Randomly

Sometimes I've observed a particular kind of scope confusion that trips people up. You put your metadata in your data and then end up thinking total nonsense. A good example is Infinity. Infinity isn't a number, it's a statement about the behaviour of numbers. It's metadata, and you shouldn't treat it like data. My favourite trick when I see these is adverbing them. Ban the word "infinity". Instead, only use "infinitely". A number can't be infinite, but a series of numbers can go infinitely. I think we should apply the same thing to random. There's no such thing as a random number, and we should stop saying it. Instead, a number can be generated randomly.

The Goose and Gander License

I've been spending a lot of time in SDR-land lately, which, owing to the popularity of the GPL there, has mostly turned into an exercise in being angry. I don't think it's a bad license per se, but I have serious reservations about interpreting "derived work" to mean anything that links with your code. I was in an ornery mood, so I put together the Goose and Gander License (or GGL), which turns the tables somewhat and gave me a chance to revel in the ridiculousness of viral licensing. I can certainly see the appeal now.

Fungible

I think it's great that you can turn everything into dollars, but there is sometimes a question of whether you should. One thing that has always seemed strange to me is that fines are essentially a punishment you can trade. Similarly, I've heard that the upper class in China sometimes hire people to go to prison for them, which is more ridiculous but only by degree. The danger is that when we abstract things into dollars they become fungible; interchangeable; without significance. Mostly that's useful, but I think that some things need to be different. Otherwise, what's the point? With software, as with money, it's easy to get so caught up in the abstraction you forget why you invented it in the first place.

Brevity

Over the course of this week I'm going to be trying an experiment, so all my posts will be one paragraph long. This is partly an exercise in lowering the high water mark, partly to see what I can get done within the constraint, and partly just for experimentation's sake. There is a real temptation to get stuck in one particular groove with something I do consistently, so I think it will be valuable to inject some instability once in a while. Wish me luck!

Contextual beliefs

Through the course of our lives we slowly build up a particular understanding of the world, and a particular set of beliefs that allows us to navigate that world. This is a process that works pretty well, but it seems like sometimes we have a lot of difficulty passing that wisdom on. I've very rarely had the experience of someone else describing a particular system or belief to me and being able to accept it wholesale. This seems strange, because something that's true should be easy to identify and accept once it's pointed out to you.

For sure, some of this is just plain stubbornness or NIH syndrome: why accept someone else's system when you could figure it out for yourself with the minor disadvantage of time, effort, and opportunity cost? However, I don't think that alone is enough to explain why it's often difficult to pass along beliefs. It seems to me that the issue is one of context: that often our beliefs only make sense against the background of particular situational realities or hidden assumptions, and the belief falls apart when removed from that environment.

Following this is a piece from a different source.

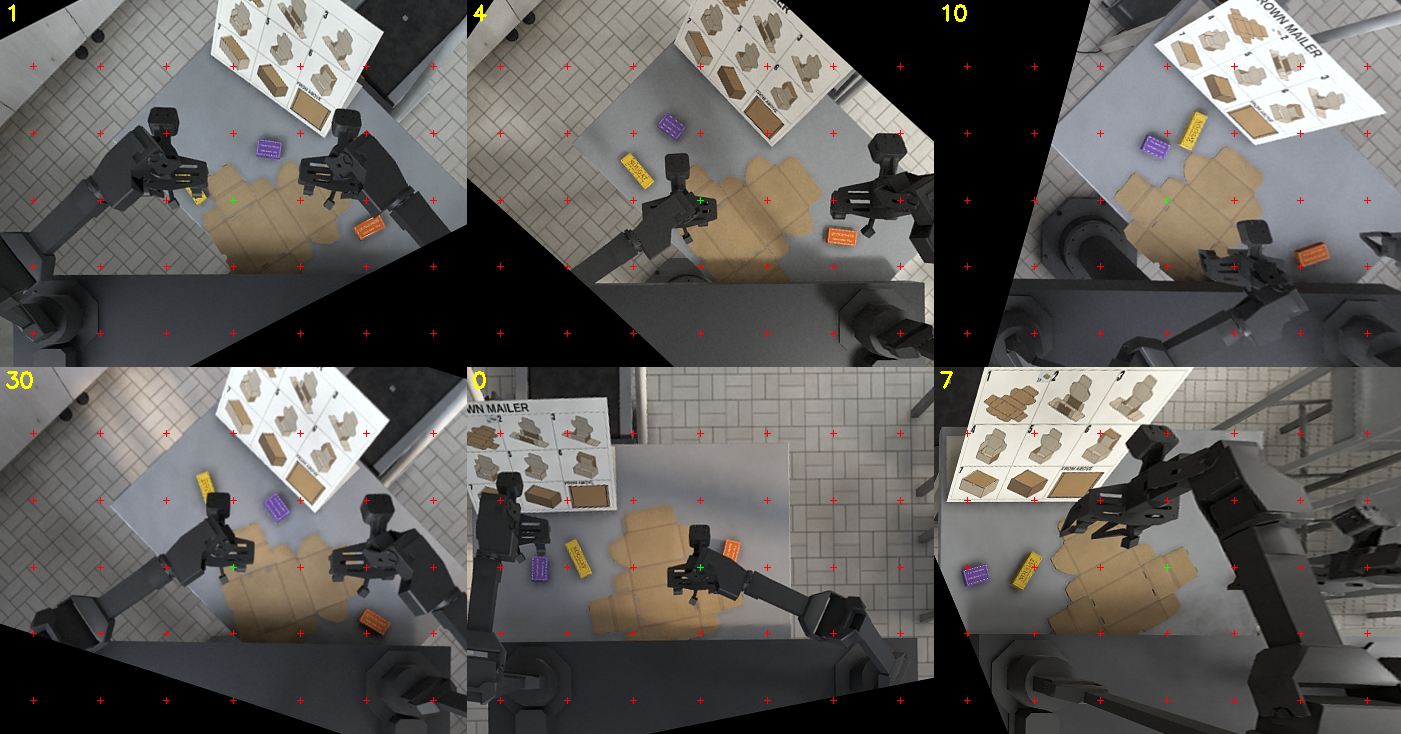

This leads to a second, perhaps worse form of failure to pass on beliefs: passing on bad beliefs. I think of this as the problem that shows up when telling someone "just ignore what other people think of you" or "just be yourself". That is very easy to say once you have a well-developed understanding of social rules and the limits of acceptable behaviour. If you actually ignore what other people think of you, you may well end up yelling "I'm bored" in meetings or peeing on the street. And it's probably unwise to just be yourself if your self wants to hump a stranger's leg in public. These beliefs only apply in a particular context.

And sometimes I think that context is widely shared enough that you can say things like "just be yourself" and most people will be able to apply that belief in a way that preserves its wider applicability. But I think the bigger that idea is, the less likely that is to be true. Your standard universal life advice beliefs are going to cut across so many different situations that it would be very difficult to construct one that avoids all contextual pitfalls. However, I think there is a, much harder, way to make universally applicable beliefs: eliminate context.

Science, by and large, tries to follow this process. The goal is to construct universal laws: not just true the few times we tried them, but true everywhere. This process turns out to be extremely difficult. The laws of mechanics, for example, went from only true in everyday situations involving friction and gravity, to only true for reasonable-sized bodies at sublight speed, to true at any speed for very large things or very small things, but not both at the same time. And there have been a lot of physicists working on mechanics for quite a long time. Being exhaustive is exhausting.

Perhaps the best we can do with our own beliefs is just to call out their limitations and recognise the assumptions and context they live in. I would love to see a Theory of Everything for everyday life, but it does not appear one is coming any time soon. Maybe if all the scientists can wrap up physics and move on to pop psychology we're in with a shot. In the mean time I'd be in a much better place to trust the current state of the art for life advice if it was a bit more modest in domain.